В начале мая юноша направился в Пожонь.
И занятное же было зрелище: бредет по дороге двадцатилетний юноша, идет в старой, выцветшей одежде, кое-как прилаженной к его тощей фигуре; на ногах у него огромные башмаки — они-то и бросаются в глаза прежде всего. Так шагает по большаку Шандор Петефи, величайший поэт Венгрии, так плетется он пешком в город Пожонь.
В Пожоне, несмотря на то, а может быть, именно вследствие того, что он изложил свои взгляды на актерское искусство, в труппу его не приняли. «Мне не оставалось ничего иного, — писал он поэту Байзе, — как взяться за перо, чтобы обеспечить свое пребывание здесь. И вот я весь день переписываю «Ведомости сейма»… а оплата так ничтожна, что только и хватает на хлеб насущный. К тому, же глаза мои слабеют и грудь побаливает, а при столь сухих занятиях и муза меня обходит».
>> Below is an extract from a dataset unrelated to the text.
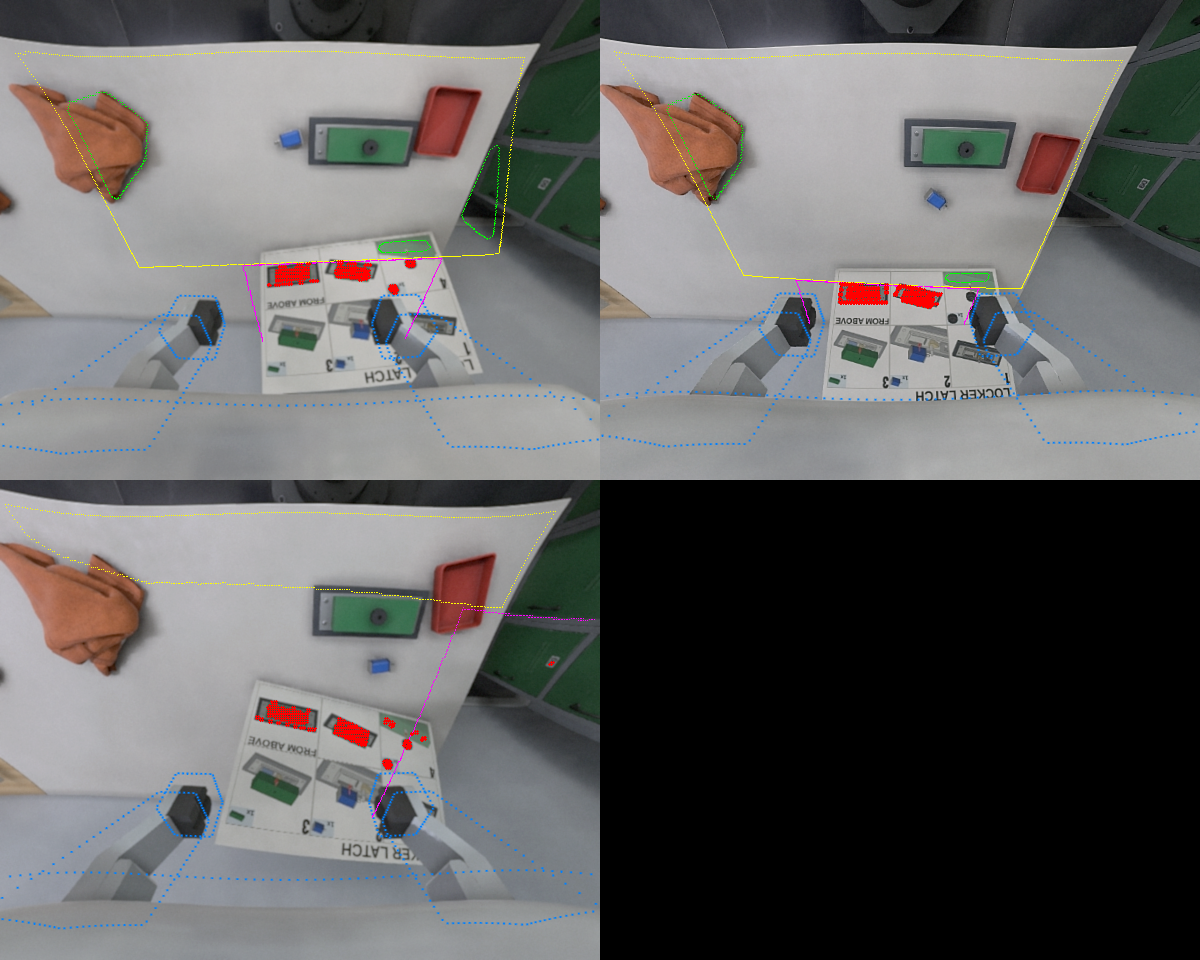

«Муза обходила его»! Не потому ли Петефи в том же письме к Байзе послал чудесные стихи «Издалека», «Зреет пшеница» и «Раз на кухню залетел я…»?
А жить ему по-прежнему негде. Из милости то один, то другой пускал его к себе ночевать. Когда же такого благодетеля не находилось, то «ложем камень был, а ливень — одеялом».